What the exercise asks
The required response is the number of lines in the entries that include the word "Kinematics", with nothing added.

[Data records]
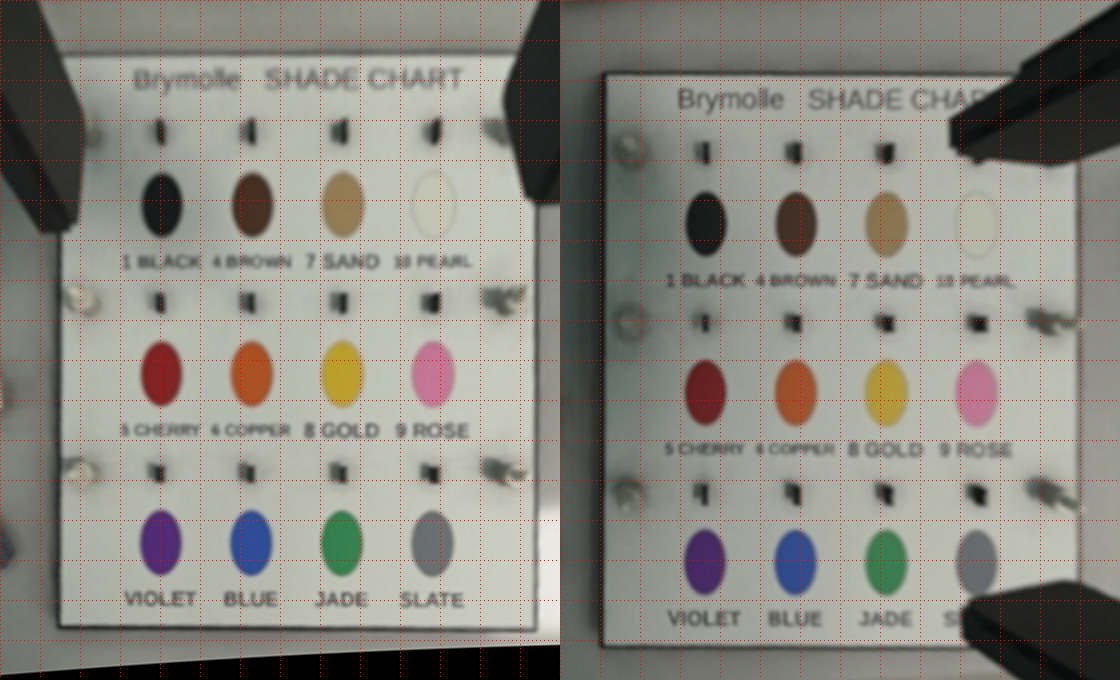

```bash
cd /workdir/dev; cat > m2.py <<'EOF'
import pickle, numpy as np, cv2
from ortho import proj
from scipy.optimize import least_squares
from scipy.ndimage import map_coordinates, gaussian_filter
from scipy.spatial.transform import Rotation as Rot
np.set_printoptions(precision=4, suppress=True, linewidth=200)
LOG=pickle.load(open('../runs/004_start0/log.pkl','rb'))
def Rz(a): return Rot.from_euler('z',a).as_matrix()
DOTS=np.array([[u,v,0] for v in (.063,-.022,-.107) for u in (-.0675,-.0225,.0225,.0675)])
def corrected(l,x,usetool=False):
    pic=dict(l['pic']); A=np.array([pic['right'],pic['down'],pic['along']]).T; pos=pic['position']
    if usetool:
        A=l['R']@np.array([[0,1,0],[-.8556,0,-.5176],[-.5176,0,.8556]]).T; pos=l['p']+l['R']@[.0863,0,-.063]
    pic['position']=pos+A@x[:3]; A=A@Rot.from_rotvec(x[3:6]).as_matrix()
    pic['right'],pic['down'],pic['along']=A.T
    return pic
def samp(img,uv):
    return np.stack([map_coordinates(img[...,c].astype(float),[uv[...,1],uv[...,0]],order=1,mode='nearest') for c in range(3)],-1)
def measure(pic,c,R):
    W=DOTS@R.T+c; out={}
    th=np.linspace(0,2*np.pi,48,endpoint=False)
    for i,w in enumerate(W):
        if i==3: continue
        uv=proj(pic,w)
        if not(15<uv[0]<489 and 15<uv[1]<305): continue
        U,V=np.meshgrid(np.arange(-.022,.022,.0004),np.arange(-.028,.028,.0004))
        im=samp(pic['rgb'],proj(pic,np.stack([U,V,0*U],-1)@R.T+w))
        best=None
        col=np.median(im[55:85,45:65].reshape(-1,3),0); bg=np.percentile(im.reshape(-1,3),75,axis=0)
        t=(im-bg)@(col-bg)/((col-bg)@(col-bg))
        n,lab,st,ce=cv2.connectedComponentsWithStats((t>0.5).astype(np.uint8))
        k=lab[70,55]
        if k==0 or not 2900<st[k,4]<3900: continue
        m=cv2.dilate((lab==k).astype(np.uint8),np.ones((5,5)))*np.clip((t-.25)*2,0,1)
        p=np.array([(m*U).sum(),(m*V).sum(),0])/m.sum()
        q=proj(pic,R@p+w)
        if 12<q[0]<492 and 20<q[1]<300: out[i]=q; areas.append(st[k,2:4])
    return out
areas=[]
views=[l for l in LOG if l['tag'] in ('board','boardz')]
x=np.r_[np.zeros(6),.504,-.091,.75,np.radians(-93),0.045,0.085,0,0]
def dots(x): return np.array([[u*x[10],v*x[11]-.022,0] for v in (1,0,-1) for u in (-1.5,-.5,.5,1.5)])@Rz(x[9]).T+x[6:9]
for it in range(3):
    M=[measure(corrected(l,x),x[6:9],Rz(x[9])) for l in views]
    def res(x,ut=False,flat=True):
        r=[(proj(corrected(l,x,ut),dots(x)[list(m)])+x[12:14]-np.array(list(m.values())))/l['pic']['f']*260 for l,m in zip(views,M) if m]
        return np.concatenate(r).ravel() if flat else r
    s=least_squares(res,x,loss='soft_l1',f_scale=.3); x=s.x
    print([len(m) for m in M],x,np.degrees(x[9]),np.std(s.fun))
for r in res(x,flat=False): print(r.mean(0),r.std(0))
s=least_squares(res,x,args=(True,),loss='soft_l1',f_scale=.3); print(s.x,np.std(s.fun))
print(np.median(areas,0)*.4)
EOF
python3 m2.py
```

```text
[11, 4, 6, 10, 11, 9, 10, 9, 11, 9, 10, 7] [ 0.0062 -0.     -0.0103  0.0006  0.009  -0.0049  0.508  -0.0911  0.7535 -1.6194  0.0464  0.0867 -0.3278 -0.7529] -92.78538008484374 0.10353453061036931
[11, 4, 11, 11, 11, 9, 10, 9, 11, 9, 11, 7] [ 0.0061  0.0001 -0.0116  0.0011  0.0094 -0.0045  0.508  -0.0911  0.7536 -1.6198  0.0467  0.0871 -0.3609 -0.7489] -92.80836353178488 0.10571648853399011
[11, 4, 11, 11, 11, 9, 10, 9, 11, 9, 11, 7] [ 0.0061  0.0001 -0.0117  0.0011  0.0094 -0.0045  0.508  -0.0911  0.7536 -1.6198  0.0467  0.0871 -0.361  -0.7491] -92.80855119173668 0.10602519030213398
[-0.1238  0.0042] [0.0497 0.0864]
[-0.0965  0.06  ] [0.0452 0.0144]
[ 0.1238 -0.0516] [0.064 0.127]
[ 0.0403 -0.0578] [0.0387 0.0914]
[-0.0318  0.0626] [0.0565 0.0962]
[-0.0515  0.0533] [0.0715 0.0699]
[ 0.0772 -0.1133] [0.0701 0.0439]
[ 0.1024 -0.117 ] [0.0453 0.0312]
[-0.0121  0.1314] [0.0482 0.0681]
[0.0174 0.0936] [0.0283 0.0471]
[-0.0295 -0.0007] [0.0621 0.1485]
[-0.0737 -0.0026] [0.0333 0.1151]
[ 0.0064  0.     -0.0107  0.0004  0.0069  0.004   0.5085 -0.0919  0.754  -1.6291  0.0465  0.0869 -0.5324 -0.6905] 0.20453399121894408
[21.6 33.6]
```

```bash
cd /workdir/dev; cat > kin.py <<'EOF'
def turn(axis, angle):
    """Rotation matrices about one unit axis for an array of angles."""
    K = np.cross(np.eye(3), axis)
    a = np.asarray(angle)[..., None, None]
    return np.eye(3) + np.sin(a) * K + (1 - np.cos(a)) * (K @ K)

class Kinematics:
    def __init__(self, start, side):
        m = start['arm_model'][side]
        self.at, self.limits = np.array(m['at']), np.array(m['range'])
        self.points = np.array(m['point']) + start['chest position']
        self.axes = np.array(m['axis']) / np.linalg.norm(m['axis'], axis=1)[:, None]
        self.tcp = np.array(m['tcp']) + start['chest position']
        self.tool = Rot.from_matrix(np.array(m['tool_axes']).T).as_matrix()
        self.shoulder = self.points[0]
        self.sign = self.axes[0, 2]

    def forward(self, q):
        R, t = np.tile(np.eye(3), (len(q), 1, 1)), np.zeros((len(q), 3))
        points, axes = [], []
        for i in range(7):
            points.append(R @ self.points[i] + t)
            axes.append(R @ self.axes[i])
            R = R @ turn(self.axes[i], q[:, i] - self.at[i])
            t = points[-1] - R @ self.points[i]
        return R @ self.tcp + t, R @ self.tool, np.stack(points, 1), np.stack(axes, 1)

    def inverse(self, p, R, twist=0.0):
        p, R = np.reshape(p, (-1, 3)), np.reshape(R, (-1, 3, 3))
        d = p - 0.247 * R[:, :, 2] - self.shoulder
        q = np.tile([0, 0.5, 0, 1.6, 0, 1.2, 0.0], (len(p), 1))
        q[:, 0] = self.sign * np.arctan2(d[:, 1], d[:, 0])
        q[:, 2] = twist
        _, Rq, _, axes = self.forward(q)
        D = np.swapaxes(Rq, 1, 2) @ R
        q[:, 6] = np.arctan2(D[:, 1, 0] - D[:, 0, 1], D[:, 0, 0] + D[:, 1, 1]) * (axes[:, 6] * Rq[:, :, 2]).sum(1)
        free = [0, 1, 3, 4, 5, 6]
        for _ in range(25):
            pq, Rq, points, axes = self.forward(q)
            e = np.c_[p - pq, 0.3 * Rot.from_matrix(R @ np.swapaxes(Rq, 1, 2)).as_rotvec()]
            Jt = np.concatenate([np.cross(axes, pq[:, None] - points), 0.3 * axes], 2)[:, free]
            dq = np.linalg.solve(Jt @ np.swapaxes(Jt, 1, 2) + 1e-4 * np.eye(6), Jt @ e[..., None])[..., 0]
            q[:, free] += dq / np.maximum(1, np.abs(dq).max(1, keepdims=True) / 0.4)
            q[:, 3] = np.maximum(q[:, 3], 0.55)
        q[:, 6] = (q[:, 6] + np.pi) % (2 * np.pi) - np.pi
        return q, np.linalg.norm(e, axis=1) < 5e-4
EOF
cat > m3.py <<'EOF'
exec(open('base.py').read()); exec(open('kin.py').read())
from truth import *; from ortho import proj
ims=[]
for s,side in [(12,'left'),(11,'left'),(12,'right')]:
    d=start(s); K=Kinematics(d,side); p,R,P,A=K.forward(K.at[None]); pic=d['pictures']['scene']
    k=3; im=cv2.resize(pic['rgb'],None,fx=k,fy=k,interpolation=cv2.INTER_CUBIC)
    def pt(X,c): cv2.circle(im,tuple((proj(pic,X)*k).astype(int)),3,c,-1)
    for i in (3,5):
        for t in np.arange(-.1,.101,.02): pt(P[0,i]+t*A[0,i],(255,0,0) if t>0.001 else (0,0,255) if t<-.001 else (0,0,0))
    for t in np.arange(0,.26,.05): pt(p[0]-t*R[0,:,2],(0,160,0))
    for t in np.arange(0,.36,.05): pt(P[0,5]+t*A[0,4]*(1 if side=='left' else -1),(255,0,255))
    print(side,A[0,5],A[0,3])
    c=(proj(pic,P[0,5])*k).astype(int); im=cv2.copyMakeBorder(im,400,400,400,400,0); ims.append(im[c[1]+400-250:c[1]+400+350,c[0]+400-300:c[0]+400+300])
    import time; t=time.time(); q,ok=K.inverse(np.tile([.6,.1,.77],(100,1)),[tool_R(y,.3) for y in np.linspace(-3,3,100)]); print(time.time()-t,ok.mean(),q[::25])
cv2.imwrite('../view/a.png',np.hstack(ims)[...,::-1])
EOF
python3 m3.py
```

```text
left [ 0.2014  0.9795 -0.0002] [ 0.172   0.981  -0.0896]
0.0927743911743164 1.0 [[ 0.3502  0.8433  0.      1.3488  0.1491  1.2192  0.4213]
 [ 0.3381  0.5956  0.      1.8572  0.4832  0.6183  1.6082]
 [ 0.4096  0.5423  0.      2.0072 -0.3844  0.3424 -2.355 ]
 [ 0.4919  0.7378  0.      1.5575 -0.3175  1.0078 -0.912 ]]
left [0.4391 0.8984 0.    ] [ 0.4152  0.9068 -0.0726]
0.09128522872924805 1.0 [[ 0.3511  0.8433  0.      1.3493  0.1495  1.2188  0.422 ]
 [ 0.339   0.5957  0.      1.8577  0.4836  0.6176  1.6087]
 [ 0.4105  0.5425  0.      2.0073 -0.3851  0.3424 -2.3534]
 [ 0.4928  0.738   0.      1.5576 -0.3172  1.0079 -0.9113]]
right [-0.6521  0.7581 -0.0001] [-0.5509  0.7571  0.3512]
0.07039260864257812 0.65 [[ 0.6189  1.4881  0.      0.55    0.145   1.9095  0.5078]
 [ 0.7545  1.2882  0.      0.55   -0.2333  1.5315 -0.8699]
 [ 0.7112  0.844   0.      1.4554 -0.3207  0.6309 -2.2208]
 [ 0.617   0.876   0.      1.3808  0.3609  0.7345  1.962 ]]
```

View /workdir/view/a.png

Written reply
2